Git is not the best DVCS

What would you suggest is a better DVCS than git?

[–] [email protected] 9 points 5 months ago* (last edited 5 months ago) (8 children)

Personally, I find the Patch Theory options the most compelling since fundamentally patches should commute—meaning it doesn’t matter if patch α or patch β was merged first & you start to feel weird that you get merge conflicts despite the same end result in something snapshot-based. The two big contenders are Darcs, the still-maintained pioneer in the space & new(ish)comer, Pijul. Darcs has less rough edges being about as old, stable as Git but has some performance issues (where some of the old perf issues are fixed, some remain) & being Haskell, libraries get created since that community loves to code more than it likes to maintain so libraries can go out of date & package tooling still isn’t what it could be. Pijul, memes aside, is written in Rust with some more modern sensibilities & has a really cool independent identity management system (you can hide your name/email for privacy, or change it to not be deadnamed & not have to raise a merge request to rebase your new identity on all repos you’ve contributed to), but it’s pretty barebones despite being technically feature complete I believe—with rebase being missing feels like a glaring issue as the way to fix muliple patches without losing metadata isn’t fully exposed. Nest, the forge from Pijul’s creator, is pretty lackluster too IMO from featureset to self-hosting stack without any real alternative yet. It’s still a project worth watching & SSH+HTTPS work fine for hobby projects. For Darcs, Darcsden is fine but not great & showing its age, but newly started Smeederee seems to be going in a good direction, the rest of the old forges are written in like Python 2. …Which is the part where I would like to see some of that yet-another-Git-forge effort & enegery flow into these channels.

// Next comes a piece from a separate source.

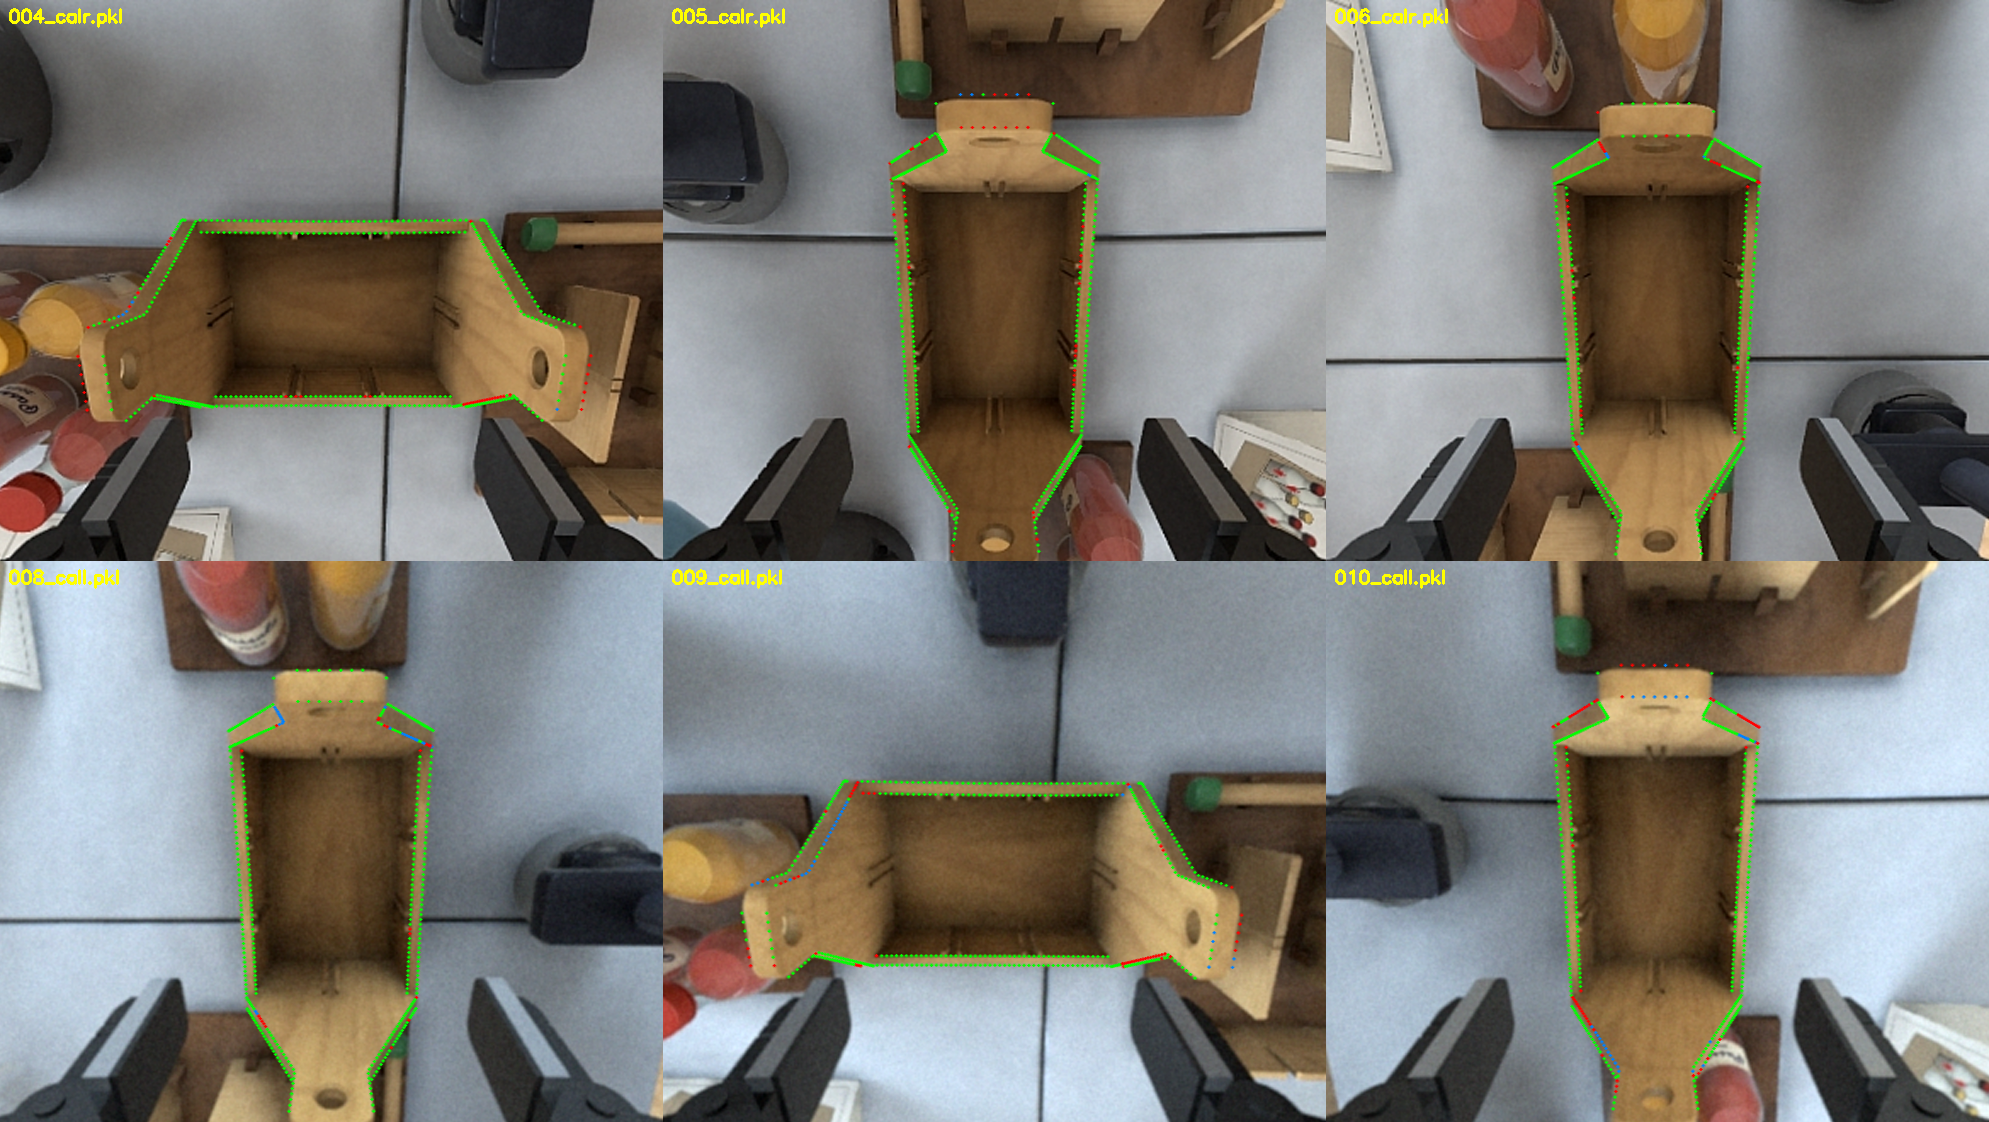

Fossil is interesting too for shipping the whole forge, & have heard it’s great for small teams as that is what it’s optimized for, but I haven’t used it.

[–] [email protected] 3 points 5 months ago (1 children)

Pijul is a very exciting project. I’ve wanted to try it for months buy haven’t found the time.

[–] [email protected] 1 points 5 months ago* (last edited 5 months ago)

Not to say don’t (do try it), but Darcs might be better if you just want to understand some of the fundamentals since it’s more mature. A small project will not perceive any performance difference. If you use Git’s CLI heavily, Pijul’s CLI will seem barren in comparison & tooling even like vim-signify doesn’t have support. Pijul’s diff isn’t GNU diff compatible so that tooling won’t help either.

If you grasp Darcs, moving to Pijul is pretty simple since they are based on the same theory—you just might need to be invested enough to start building your own tooling which is more of a time commitment. Pijul is meant to be scripted which is partly why it’s barren—so for a trivial expample I created a small shell script pijul-amend which wraps pijul record --amend which is picked up as pijul amend mimicking darcs amend. Maintenance is easier when a project supports only the minimum set of commands, but you’ll be building your own ergonomics (no rebase, no send-mail, etc.). Maybe in the future when there is a bigger contrib space to fill in the gaps, it won’t be such an investment to just to test out.